You can also scan in 48-bit color and then use only the green channel (or whichever channel looks best to you.)
That's the best advice. The green channel on the V700 has the least noise and best sharpness.
it is, and it can be good advice if you can't for some reason do 16 bit grey scale
I'm sure you'll find that the greyscale scan is the green channel.
Now if you are scanning a large neg with a high DPI a colour scan then you may take quite a memory hit to do this (say a sheet of 4x5 at 2400dpi), then there will be the time taken to then split channels and drop the red and blue.
but aside from that ...
Greyscale isn't the green channel....I've compared.
ok ... interesting.Pellicle, my comparisons are on the V700. ...
Were you disagreeing?
Hi David
ok ... interesting.
nope, I don't have access to a V700, so the last thing I'm about to do is tell someone who has one about it when I don't have one.
I'm sort of interested in upgrading to the V700 but I'm unsure if its a step above the 4990 ... I don't find the 4990 to be any "great shakes" over the 4870 so if the V700 was only going to be that then I probably wouldn't bother.
Sandy has mentioned that one has to scan at the highest res to get the "better optic" to engage, which is annoying for me as I don't want to have to scan 4x5 at 7200dpi (then back sample) just to get at the higher optic and an effective ~3000dpi image anyway ... the memory requirement is horrific.
There have been some other things I've learned about the 700 however which do make it attractive.
May I ask how you checked if was or was not the green channel?
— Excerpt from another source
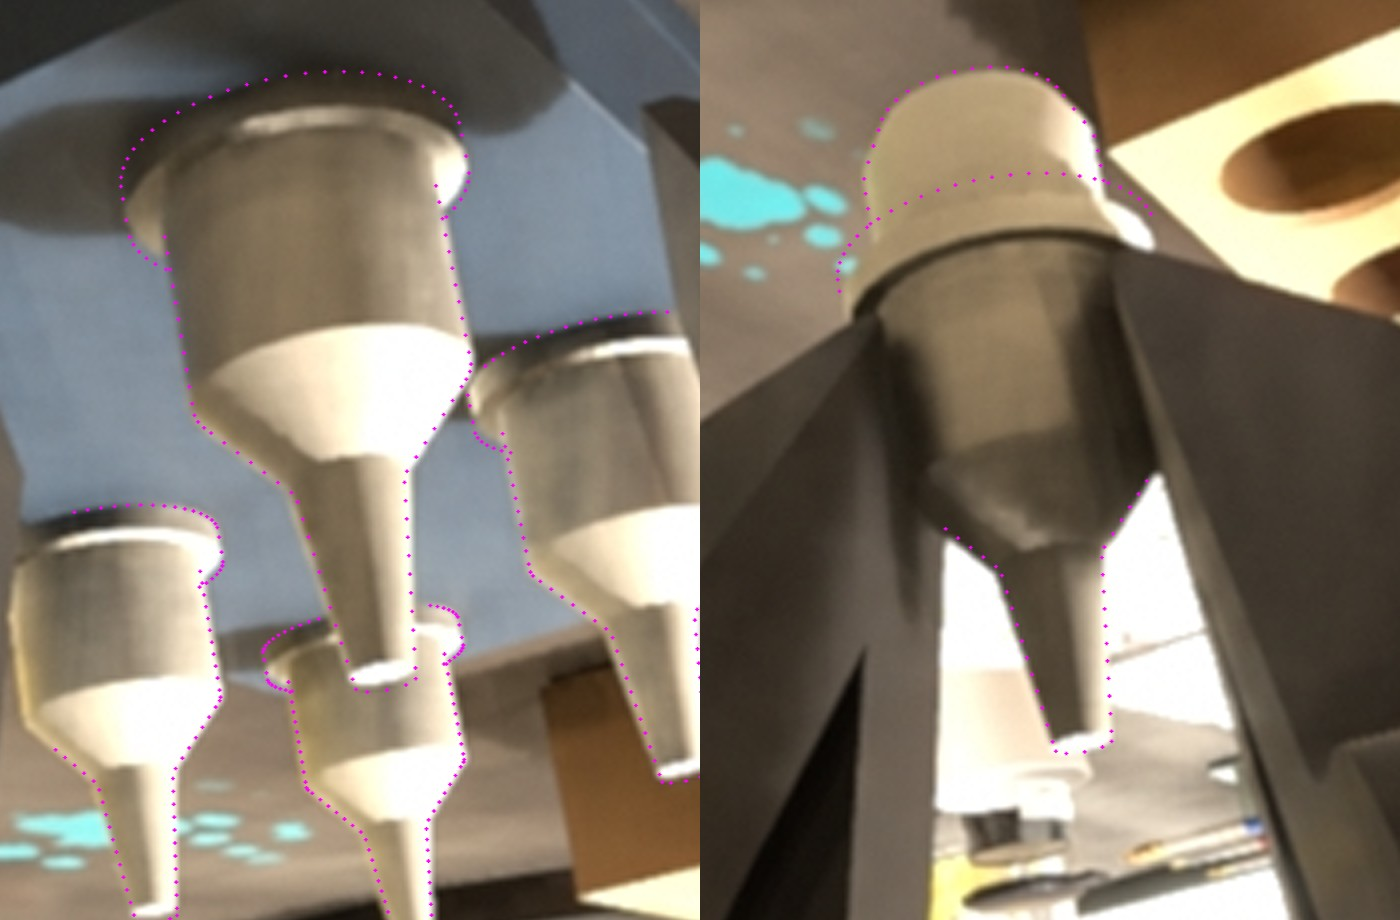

>>one has to scan at the highest res to get the "better optic" to engage, which is annoying for me as I don't want to have to scan 4x5 at 7200dpi<<
You switch between the optics via the software settings. "Film with film holder" enables the "better" lens, "Film with film area guide" uses the lens that focuses at the scanner glass but also has a wider field of view.
in all cases it seems from your posts that you are so analytic or strict about any technology and you don't go with anything without you are so sure it is worthy, i agree but to limits,
Hi
perhaps I too feel the same, but have a higher point of diminishing return on analysis compared to you. I'm an impulse buyer on other things (cheap 35mm lenses for my G1 and power tools for my house renovations being some). I don't think I've invested much time in this process (analysis of the V700, but perhaps spent more in justifying / explaining / demonstrating that I have thought about it (making it seem like I do).
If you have a spare 700 dollars to toss my way I won't hesitate and will just pick up a V700 the day after it arrives.
Mean time (for me) that represents a Nikkor SW 90mm f8 lens which I would like to add to my 4x5 system. If the 700 is "a bees dick" better than my 4990 (already quite good) then its not worth it ...
Hi David
ok ... interesting.
nope, I don't have access to a V700, so the last thing I'm about to do is tell someone who has one about it when I don't have one.
I'm sort of interested in upgrading to the V700 but I'm unsure if its a step above the 4990 ... I don't find the 4990 to be any "great shakes" over the 4870 so if the V700 was only going to be that then I probably wouldn't bother.
Sandy has mentioned that one has to scan at the highest res to get the "better optic" to engage, which is annoying for me as I don't want to have to scan 4x5 at 7200dpi (then back sample) just to get at the higher optic and an effective ~3000dpi image anyway ... the memory requirement is horrific.
There have been some other things I've learned about the 700 however which do make it attractive.
May I ask how you checked if was or was not the green channel?
I compared a grey scale scan to an RGB scan looking at the green channel.